Sergeant Strickland did not labor the point. He picked up the shaving things and took them from the room. Without even waiting for his breakfast to arrive, Alleyne flung back the bedcovers, swung his legs carefully over the side of the bed, and drew the crutches toward him.

He was feeling restless, weak, irritable, guilty-and downright sinful. He could do something to alleviate the first two conditions, at least. And the others? He was going to have to think of some way of making his peace with Rachel York. But a simple apology would not do it, he sensed.

He would have to think of something.

He tucked the crutches firmly beneath his arms and hoisted himself up onto his right foot.

 

R ACHEL BUSIED HERSELF IN THE KITCHEN FOR MUCH of the morning, helping Phyllis bake bread and cakes and peel potatoes and chop vegetables. The other ladies did not leave their beds until late, a fact for which she was very thankful. She was amazed that Phyllis appeared to notice no difference in her. She felt as if last night's activities must be written all over her face and person.
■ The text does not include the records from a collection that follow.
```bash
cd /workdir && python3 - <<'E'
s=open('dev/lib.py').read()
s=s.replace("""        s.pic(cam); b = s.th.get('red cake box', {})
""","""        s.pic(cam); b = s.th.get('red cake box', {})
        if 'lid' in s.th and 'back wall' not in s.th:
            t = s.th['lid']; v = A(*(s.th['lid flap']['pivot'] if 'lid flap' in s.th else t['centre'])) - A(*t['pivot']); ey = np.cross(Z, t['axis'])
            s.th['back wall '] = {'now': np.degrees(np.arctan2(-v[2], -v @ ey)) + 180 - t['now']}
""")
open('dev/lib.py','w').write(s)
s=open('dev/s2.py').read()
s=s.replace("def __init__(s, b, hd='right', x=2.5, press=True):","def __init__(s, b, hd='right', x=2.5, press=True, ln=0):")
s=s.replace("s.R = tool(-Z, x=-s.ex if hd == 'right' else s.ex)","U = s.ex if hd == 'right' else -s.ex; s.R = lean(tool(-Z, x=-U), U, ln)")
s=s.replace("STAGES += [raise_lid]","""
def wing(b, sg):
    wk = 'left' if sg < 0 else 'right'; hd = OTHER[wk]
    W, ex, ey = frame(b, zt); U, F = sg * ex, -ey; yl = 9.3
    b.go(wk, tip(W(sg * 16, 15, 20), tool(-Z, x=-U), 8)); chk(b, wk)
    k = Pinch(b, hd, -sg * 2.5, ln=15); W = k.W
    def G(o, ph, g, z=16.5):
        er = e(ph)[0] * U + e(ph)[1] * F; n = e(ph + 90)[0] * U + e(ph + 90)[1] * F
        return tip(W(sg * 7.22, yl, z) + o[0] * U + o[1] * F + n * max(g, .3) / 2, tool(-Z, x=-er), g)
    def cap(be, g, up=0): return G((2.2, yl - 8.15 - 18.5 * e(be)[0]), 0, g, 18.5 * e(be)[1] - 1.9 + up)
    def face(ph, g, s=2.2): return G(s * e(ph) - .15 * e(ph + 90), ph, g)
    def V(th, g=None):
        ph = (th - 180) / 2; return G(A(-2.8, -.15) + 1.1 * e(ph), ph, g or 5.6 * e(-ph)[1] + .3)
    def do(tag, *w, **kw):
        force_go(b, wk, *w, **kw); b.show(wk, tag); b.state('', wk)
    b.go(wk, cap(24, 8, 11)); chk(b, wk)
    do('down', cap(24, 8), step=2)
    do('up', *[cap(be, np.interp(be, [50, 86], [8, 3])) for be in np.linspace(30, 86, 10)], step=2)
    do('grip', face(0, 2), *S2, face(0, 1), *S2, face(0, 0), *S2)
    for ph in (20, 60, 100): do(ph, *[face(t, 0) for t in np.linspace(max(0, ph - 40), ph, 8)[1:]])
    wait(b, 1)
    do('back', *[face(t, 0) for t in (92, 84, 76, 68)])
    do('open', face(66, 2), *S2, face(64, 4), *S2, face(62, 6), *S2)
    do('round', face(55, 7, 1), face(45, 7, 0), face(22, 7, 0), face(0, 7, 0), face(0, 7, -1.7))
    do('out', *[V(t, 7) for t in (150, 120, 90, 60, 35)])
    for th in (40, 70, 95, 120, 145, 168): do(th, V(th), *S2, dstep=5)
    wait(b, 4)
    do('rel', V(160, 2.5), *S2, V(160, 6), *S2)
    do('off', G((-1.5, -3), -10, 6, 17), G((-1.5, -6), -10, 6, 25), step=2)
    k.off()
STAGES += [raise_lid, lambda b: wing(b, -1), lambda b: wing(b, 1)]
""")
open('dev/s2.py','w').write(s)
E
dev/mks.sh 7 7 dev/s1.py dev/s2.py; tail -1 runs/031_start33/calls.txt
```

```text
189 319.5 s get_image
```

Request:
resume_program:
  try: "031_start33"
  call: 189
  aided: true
She was also very thankful that Sergeant Strickland had firmly established himself as Mr. Smith's valet and catered to all his needs during the morning.

Before noon she volunteered to do some shopping and hurried away from the house. She had avoided going out much following her return to Brussels, lest she be seen by some of Lady Flatley's acquaintances and be accused of being Mr. Crawley's accomplice, even though she realized that it was unlikely any of them would be aware of his villainy yet. Indeed, it was possible that most of them never would unless they checked up on the charities to which they thought they had contributed. But today she was desperate for air and exercise and did not much care whom she met. It did not even occur to her that in London before her father's death she had not been allowed to set foot outdoors unchaperoned.

She walked farther than her errand made necessary. She even strolled for a while in the Parc de Bruxelles and watched the swans on the lake and soaked up sunshine and warmth. It was the middle of the afternoon before she returned to the house, and even then she dreaded doing so. She was going to have to confront Mr. Smith again, and she shrank from the prospect. How ever would she be able even to look at him after what had happened between them last night? She would take a cup of tea into the sitting room and compose herself first, she decided, hearing the sound of voices and laughter coming from that direction.

She opened the door gingerly and peered around it, fearful that perhaps her friends were entertaining clients, though they did not often do so during the daytime. And indeed she almost jerked back her head when she saw that there was indeed a gentleman in the room with them-an extraordinarily handsome gentleman. For a split second she did not recognize him. But there was a pair of crutches propped against the chair beside him.

"Rachel!" Bridget called. "Come in, my love, and meet our gentleman caller."

"Isn't he gorgeous?" Phyllis asked gleefully.

Geraldine was standing by the window, her hands on her hips. "He dresses up well enough, I must admit," she said. "It's just a pity those pockets are empty."

"I am not sure I care, Gerry," Phyllis said.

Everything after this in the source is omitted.